I had just read that a memorial to Otis Redding is on the terrace, which surprised me as I'd visited the place many times but had never seen this. (Redding died in 1967 at age 26 when, shortly before he was to play a show in Madison, his plane crashed into Lake Monona.) We searched, and I had all but given up when, as we approached the terrace's northwest corner, Ereck spotted the memorial, a bronze plaque and a semicircle of marble benches whose legs are sturdy, stylized R's with inset circles that look like O's: O.R.
We sat and read the inscription, which among other things has a joke to the effect that it was the only gig Redding ever missed. Then I looked out at the lake and thought about Redding and the other musicians the plaque mentions: Aretha Franklin, Sam Cooke, Ray Charles. I grieved. I thought about "Pain in My Heart" and "Try a Little Tenderness," and I wondered why Redding had to die so young--why anyone has to die so young.
Then I thought about Lawrence Olivier as Zeus in Clash of the Titans. The gods sure can be capricious.
Only as I sat to write this did it occur to me why the Redding memorial is a place to sit: because his most famous song is "(Sittin' On) The Dock of the Bay." As always, I'm a little slow on the uptake.
Monday, September 20, 2004
I just banged out a piece about the two full days I spent taking in opening weekend at Overture Center, the gleaming new arts facility downtown.

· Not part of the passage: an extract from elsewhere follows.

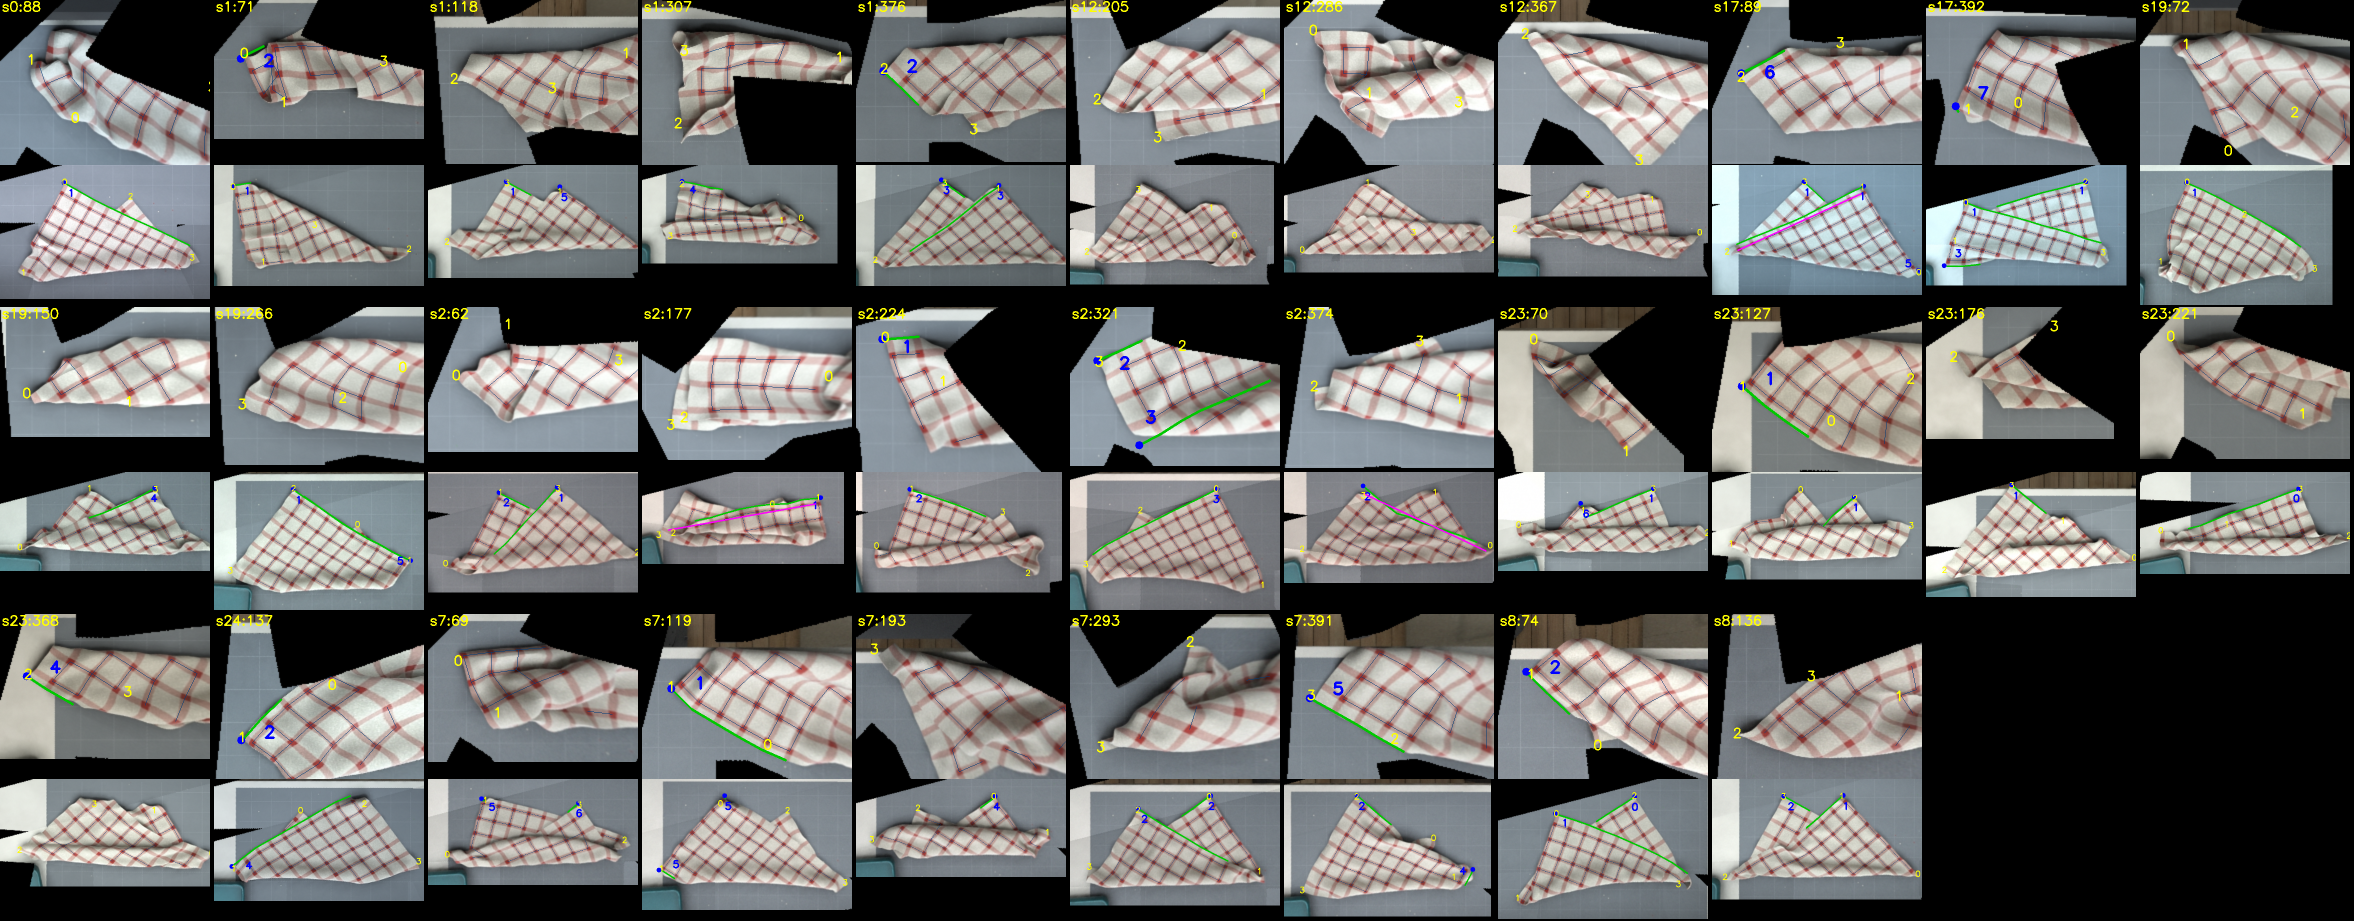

I also saw Broom Street Theatre's new play, Flowers for Dubya, on Friday, which means that if I consume much more local culture in the next few hours, my heart will explode.
Read all about both events in this week's Isthmus.
Friday, September 17, 2004
...that the fabulous rockabilly legend Sleepy LaBeef will be at the Crystal Corner Bar on Sunday, Sept. 26. Sleepy is one of my very favorite artists, and he has influenced my music hugely with his long sets and breathtakingly huge repertoire and, surtout, his tremendous baritone.
And I'll be opening! The Cash Box Kings' White Ass Joe put this show together, and he brilliantly proposed that he, several Cash Box Kings and I join forces to create an exciting new roots-music band: the White Mule Country Blues Band. A few days ago we played a show at the Slipper Club that went swimmingly, and we'll do our best to warm up the Crystal crowd for a Sleepy extravaganza.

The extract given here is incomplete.